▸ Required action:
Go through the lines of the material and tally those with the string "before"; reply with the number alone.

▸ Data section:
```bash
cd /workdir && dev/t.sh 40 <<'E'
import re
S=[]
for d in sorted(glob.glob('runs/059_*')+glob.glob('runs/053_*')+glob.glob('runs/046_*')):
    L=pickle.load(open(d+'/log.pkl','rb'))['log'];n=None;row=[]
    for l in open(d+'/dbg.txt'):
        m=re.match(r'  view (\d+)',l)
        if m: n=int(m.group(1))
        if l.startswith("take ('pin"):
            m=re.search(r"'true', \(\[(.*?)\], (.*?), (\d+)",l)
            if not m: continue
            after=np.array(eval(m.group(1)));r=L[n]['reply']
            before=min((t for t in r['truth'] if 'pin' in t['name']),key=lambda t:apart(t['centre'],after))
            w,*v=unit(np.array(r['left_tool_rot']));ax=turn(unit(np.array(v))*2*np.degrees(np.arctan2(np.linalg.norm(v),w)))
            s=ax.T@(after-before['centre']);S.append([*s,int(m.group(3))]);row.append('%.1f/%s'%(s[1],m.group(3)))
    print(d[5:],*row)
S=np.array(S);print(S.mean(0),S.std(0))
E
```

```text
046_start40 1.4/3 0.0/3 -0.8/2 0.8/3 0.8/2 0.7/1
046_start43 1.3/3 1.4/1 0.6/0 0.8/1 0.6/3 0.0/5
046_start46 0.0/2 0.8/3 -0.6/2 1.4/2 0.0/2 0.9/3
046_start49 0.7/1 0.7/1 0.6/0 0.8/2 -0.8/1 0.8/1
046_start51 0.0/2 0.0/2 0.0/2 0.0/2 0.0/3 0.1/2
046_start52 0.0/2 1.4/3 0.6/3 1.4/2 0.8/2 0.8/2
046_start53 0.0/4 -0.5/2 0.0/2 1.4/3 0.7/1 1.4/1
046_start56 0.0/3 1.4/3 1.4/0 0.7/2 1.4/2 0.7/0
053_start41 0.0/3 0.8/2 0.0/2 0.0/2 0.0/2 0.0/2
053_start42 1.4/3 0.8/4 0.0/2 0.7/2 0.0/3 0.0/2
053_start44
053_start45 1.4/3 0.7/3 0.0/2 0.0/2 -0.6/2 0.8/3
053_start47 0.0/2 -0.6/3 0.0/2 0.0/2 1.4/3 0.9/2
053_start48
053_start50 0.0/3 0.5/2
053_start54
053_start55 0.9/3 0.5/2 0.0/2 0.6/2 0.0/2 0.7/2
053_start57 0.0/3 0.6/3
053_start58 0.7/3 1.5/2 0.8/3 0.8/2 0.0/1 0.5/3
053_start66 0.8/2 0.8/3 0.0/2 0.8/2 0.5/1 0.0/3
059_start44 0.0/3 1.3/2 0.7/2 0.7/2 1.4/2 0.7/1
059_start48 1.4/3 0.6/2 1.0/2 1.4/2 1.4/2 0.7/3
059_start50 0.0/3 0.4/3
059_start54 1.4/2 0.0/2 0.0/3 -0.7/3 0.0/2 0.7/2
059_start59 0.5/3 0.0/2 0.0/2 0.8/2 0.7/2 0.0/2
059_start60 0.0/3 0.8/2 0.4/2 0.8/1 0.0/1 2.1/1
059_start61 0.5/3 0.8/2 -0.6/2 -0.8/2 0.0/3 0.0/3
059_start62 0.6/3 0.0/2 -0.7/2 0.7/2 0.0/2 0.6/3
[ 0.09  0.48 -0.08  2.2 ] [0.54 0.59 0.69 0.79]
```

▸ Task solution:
2